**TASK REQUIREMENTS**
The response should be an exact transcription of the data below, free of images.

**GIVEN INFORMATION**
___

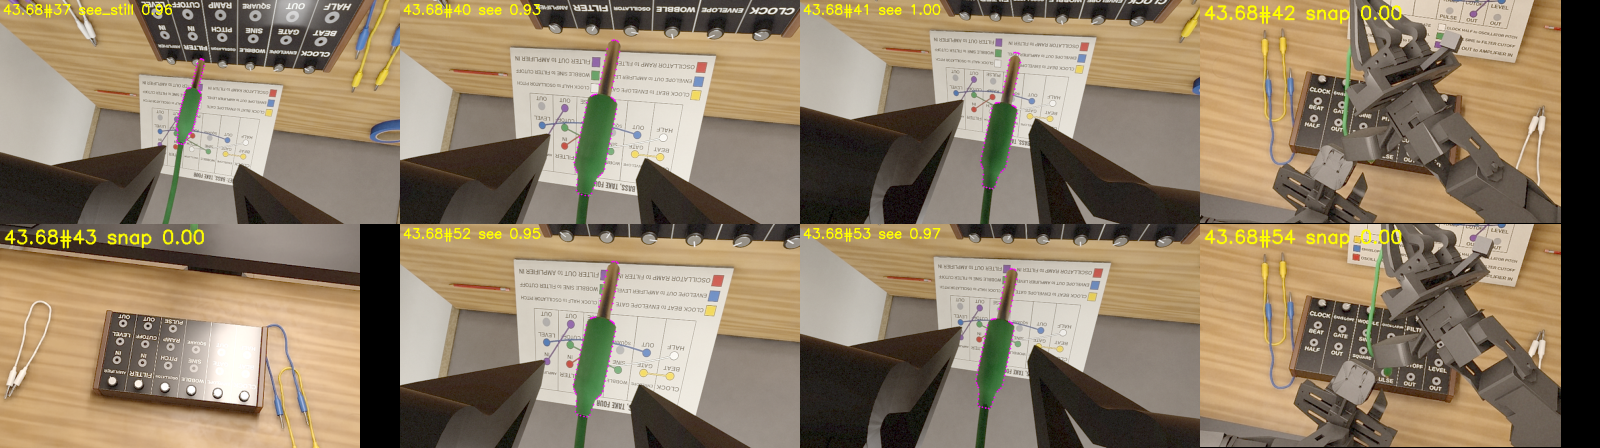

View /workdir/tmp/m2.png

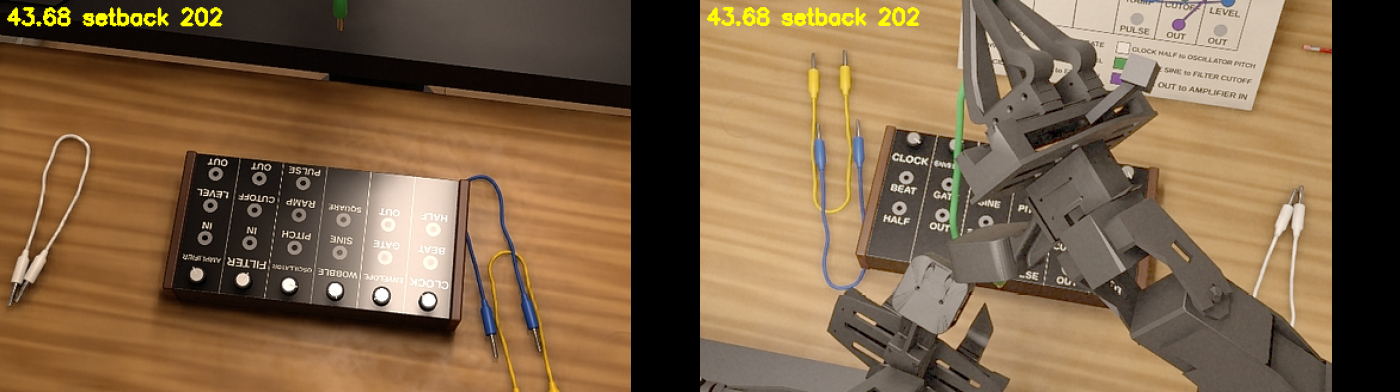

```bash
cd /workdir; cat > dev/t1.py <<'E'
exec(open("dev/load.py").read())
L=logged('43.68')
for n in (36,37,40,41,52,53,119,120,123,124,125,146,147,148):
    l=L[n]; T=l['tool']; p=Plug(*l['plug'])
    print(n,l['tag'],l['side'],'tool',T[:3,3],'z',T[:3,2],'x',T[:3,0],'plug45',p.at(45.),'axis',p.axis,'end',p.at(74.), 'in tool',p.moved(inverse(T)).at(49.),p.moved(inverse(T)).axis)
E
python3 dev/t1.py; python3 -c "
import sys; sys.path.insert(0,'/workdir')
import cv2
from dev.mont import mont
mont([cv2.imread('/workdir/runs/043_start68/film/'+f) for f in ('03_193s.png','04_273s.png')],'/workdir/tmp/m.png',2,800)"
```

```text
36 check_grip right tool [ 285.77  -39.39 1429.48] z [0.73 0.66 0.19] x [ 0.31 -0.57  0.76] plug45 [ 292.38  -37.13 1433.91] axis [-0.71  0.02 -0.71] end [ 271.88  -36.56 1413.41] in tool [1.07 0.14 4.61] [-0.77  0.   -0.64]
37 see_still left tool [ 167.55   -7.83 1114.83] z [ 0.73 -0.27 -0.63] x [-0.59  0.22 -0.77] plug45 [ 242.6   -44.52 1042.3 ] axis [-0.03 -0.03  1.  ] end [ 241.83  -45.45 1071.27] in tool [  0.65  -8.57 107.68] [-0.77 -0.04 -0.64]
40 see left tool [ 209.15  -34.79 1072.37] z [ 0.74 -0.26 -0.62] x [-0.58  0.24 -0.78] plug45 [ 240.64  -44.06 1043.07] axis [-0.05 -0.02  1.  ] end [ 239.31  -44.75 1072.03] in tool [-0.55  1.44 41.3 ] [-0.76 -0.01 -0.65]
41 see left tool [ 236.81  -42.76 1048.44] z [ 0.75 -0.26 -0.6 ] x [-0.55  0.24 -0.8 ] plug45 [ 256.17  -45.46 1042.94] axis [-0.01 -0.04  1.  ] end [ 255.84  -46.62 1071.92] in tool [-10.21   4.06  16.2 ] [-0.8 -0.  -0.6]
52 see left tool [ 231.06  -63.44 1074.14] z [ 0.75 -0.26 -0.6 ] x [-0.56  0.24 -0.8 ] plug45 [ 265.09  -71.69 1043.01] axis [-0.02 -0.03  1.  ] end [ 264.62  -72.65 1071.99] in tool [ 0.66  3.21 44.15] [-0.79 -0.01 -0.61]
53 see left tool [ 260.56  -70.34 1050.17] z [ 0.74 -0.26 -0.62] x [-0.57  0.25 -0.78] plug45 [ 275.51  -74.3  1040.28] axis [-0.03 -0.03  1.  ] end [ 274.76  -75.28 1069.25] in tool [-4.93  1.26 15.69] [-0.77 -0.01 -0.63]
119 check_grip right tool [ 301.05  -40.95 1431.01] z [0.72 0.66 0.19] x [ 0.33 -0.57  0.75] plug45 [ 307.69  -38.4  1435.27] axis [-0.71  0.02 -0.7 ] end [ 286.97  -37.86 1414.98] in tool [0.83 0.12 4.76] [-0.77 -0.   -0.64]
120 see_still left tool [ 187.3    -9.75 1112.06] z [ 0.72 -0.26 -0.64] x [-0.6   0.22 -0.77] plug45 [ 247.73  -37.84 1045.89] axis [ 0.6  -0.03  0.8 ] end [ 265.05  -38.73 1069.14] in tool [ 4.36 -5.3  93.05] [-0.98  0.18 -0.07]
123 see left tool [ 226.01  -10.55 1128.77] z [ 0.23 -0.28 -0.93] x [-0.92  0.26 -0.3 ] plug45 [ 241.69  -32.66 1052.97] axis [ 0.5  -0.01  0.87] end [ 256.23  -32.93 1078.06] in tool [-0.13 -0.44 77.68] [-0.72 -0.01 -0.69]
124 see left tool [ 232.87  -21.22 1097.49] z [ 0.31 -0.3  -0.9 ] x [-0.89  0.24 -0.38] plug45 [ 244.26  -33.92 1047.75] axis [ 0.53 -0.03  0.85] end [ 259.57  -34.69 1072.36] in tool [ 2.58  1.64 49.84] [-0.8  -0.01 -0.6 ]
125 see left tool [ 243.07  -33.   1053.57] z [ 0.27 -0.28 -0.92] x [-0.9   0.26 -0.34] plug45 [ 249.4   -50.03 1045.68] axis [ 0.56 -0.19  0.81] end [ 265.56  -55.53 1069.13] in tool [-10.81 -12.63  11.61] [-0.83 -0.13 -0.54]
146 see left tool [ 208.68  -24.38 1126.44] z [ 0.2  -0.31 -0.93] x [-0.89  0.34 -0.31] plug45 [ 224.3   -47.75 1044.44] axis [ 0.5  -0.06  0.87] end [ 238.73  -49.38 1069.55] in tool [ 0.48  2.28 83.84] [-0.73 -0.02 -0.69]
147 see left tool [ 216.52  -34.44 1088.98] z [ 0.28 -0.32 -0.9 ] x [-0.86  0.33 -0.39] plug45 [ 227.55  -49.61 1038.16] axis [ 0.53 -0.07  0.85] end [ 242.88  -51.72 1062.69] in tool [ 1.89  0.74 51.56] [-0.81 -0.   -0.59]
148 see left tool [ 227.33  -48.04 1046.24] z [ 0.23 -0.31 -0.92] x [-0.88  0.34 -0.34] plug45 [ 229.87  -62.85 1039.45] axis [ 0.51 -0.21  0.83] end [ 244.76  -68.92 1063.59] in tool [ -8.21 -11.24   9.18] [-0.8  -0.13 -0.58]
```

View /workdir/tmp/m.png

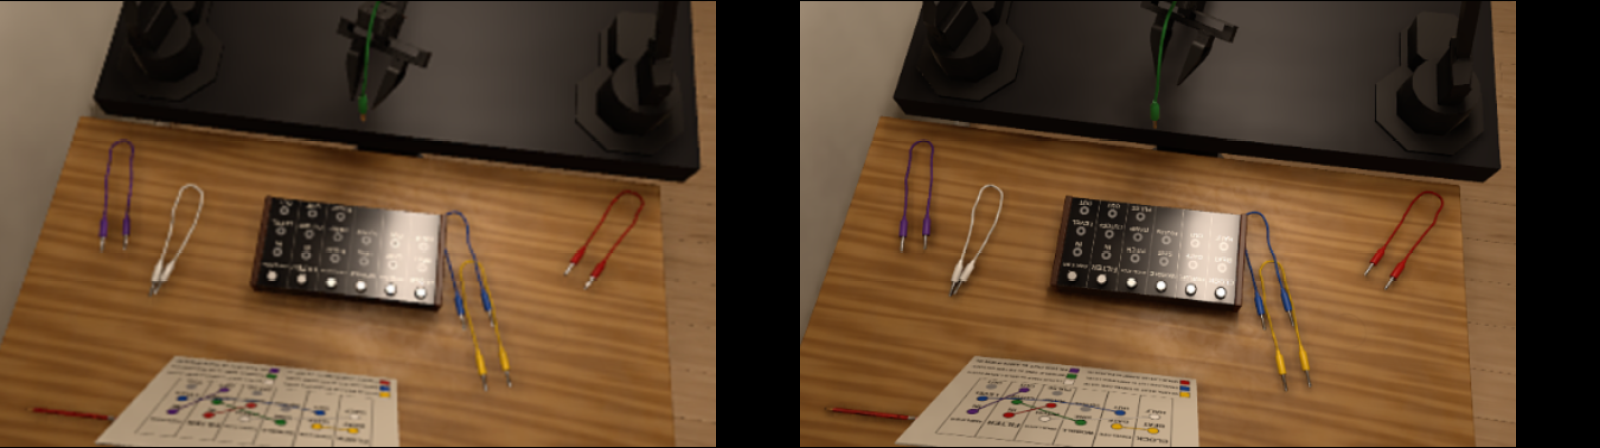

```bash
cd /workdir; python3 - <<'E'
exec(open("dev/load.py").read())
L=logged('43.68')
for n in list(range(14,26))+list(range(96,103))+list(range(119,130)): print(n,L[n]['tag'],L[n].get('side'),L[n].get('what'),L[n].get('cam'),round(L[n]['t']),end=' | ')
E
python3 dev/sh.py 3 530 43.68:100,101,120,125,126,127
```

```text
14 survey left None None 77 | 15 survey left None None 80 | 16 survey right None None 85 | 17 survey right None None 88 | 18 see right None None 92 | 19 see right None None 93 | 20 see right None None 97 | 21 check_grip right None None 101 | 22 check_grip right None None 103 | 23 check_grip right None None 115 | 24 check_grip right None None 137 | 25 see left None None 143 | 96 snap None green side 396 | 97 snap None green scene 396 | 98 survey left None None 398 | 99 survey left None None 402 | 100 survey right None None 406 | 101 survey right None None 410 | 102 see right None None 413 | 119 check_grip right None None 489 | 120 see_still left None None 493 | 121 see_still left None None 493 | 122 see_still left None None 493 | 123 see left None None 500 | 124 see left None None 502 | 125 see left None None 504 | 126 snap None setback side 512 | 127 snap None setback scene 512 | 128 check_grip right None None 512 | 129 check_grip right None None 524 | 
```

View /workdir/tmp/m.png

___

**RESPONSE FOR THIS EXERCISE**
View /workdir/tmp/m2.png


```bash
cd /workdir; cat > dev/t1.py <<'E'
exec(open("dev/load.py").read())
L=logged('43.68')
for n in (36,37,40,41,52,53,119,120,123,124,125,146,147,148):
    l=L[n]; T=l['tool']; p=Plug(*l['plug'])
    print(n,l['tag'],l['side'],'tool',T[:3,3],'z',T[:3,2],'x',T[:3,0],'plug45',p.at(45.),'axis',p.axis,'end',p.at(74.), 'in tool',p.moved(inverse(T)).at(49.),p.moved(inverse(T)).axis)
E
python3 dev/t1.py; python3 -c "
import sys; sys.path.insert(0,'/workdir')
import cv2
from dev.mont import mont
mont([cv2.imread('/workdir/runs/043_start68/film/'+f) for f in ('03_193s.png','04_273s.png')],'/workdir/tmp/m.png',2,800)"
```

```text
36 check_grip right tool [ 285.77  -39.39 1429.48] z [0.73 0.66 0.19] x [ 0.31 -0.57  0.76] plug45 [ 292.38  -37.13 1433.91] axis [-0.71  0.02 -0.71] end [ 271.88  -36.56 1413.41] in tool [1.07 0.14 4.61] [-0.77  0.   -0.64]
37 see_still left tool [ 167.55   -7.83 1114.83] z [ 0.73 -0.27 -0.63] x [-0.59  0.22 -0.77] plug45 [ 242.6   -44.52 1042.3 ] axis [-0.03 -0.03  1.  ] end [ 241.83  -45.45 1071.27] in tool [  0.65  -8.57 107.68] [-0.77 -0.04 -0.64]
40 see left tool [ 209.15  -34.79 1072.37] z [ 0.74 -0.26 -0.62] x [-0.58  0.24 -0.78] plug45 [ 240.64  -44.06 1043.07] axis [-0.05 -0.02  1.  ] end [ 239.31  -44.75 1072.03] in tool [-0.55  1.44 41.3 ] [-0.76 -0.01 -0.65]
41 see left tool [ 236.81  -42.76 1048.44] z [ 0.75 -0.26 -0.6 ] x [-0.55  0.24 -0.8 ] plug45 [ 256.17  -45.46 1042.94] axis [-0.01 -0.04  1.  ] end [ 255.84  -46.62 1071.92] in tool [-10.21   4.06  16.2 ] [-0.8 -0.  -0.6]
52 see left tool [ 231.06  -63.44 1074.14] z [ 0.75 -0.26 -0.6 ] x [-0.56  0.24 -0.8 ] plug45 [ 265.09  -71.69 1043.01] axis [-0.02 -0.03  1.  ] end [ 264.62  -72.65 1071.99] in tool [ 0.66  3.21 44.15] [-0.79 -0.01 -0.61]
53 see left tool [ 260.56  -70.34 1050.17] z [ 0.74 -0.26 -0.62] x [-0.57  0.25 -0.78] plug45 [ 275.51  -74.3  1040.28] axis [-0.03 -0.03  1.  ] end [ 274.76  -75.28 1069.25] in tool [-4.93  1.26 15.69] [-0.77 -0.01 -0.63]
119 check_grip right tool [ 301.05  -40.95 1431.01] z [0.72 0.66 0.19] x [ 0.33 -0.57  0.75] plug45 [ 307.69  -38.4  1435.27] axis [-0.71  0.02 -0.7 ] end [ 286.97  -37.86 1414.98] in tool [0.83 0.12 4.76] [-0.77 -0.   -0.64]
120 see_still left tool [ 187.3    -9.75 1112.06] z [ 0.72 -0.26 -0.64] x [-0.6   0.22 -0.77] plug45 [ 247.73  -37.84 1045.89] axis [ 0.6  -0.03  0.8 ] end [ 265.05  -38.73 1069.14] in tool [ 4.36 -5.3  93.05] [-0.98  0.18 -0.07]
123 see left tool [ 226.01  -10.55 1128.77] z [ 0.23 -0.28 -0.93] x [-0.92  0.26 -0.3 ] plug45 [ 241.69  -32.66 1052.97] axis [ 0.5  -0.01  0.87] end [ 256.23  -32.93 1078.06] in tool [-0.13 -0.44 77.68] [-0.72 -0.01 -0.69]
124 see left tool [ 232.87  -21.22 1097.49] z [ 0.31 -0.3  -0.9 ] x [-0.89  0.24 -0.38] plug45 [ 244.26  -33.92 1047.75] axis [ 0.53 -0.03  0.85] end [ 259.57  -34.69 1072.36] in tool [ 2.58  1.64 49.84] [-0.8  -0.01 -0.6 ]
125 see left tool [ 243.07  -33.   1053.57] z [ 0.27 -0.28 -0.92] x [-0.9   0.26 -0.34] plug45 [ 249.4   -50.03 1045.68] axis [ 0.56 -0.19  0.81] end [ 265.56  -55.53 1069.13] in tool [-10.81 -12.63  11.61] [-0.83 -0.13 -0.54]
146 see left tool [ 208.68  -24.38 1126.44] z [ 0.2  -0.31 -0.93] x [-0.89  0.34 -0.31] plug45 [ 224.3   -47.75 1044.44] axis [ 0.5  -0.06  0.87] end [ 238.73  -49.38 1069.55] in tool [ 0.48  2.28 83.84] [-0.73 -0.02 -0.69]
147 see left tool [ 216.52  -34.44 1088.98] z [ 0.28 -0.32 -0.9 ] x [-0.86  0.33 -0.39] plug45 [ 227.55  -49.61 1038.16] axis [ 0.53 -0.07  0.85] end [ 242.88  -51.72 1062.69] in tool [ 1.89  0.74 51.56] [-0.81 -0.   -0.59]
148 see left tool [ 227.33  -48.04 1046.24] z [ 0.23 -0.31 -0.92] x [-0.88  0.34 -0.34] plug45 [ 229.87  -62.85 1039.45] axis [ 0.51 -0.21  0.83] end [ 244.76  -68.92 1063.59] in tool [ -8.21 -11.24   9.18] [-0.8  -0.13 -0.58]
```

View /workdir/tmp/m.png


```bash
cd /workdir; python3 - <<'E'
exec(open("dev/load.py").read())
L=logged('43.68')
for n in list(range(14,26))+list(range(96,103))+list(range(119,130)): print(n,L[n]['tag'],L[n].get('side'),L[n].get('what'),L[n].get('cam'),round(L[n]['t']),end=' | ')
E
python3 dev/sh.py 3 530 43.68:100,101,120,125,126,127
```

```text
14 survey left None None 77 | 15 survey left None None 80 | 16 survey right None None 85 | 17 survey right None None 88 | 18 see right None None 92 | 19 see right None None 93 | 20 see right None None 97 | 21 check_grip right None None 101 | 22 check_grip right None None 103 | 23 check_grip right None None 115 | 24 check_grip right None None 137 | 25 see left None None 143 | 96 snap None green side 396 | 97 snap None green scene 396 | 98 survey left None None 398 | 99 survey left None None 402 | 100 survey right None None 406 | 101 survey right None None 410 | 102 see right None None 413 | 119 check_grip right None None 489 | 120 see_still left None None 493 | 121 see_still left None None 493 | 122 see_still left None None 493 | 123 see left None None 500 | 124 see left None None 502 | 125 see left None None 504 | 126 snap None setback side 512 | 127 snap None setback scene 512 | 128 check_grip right None None 512 | 129 check_grip right None None 524 | 
```

View /workdir/tmp/m.png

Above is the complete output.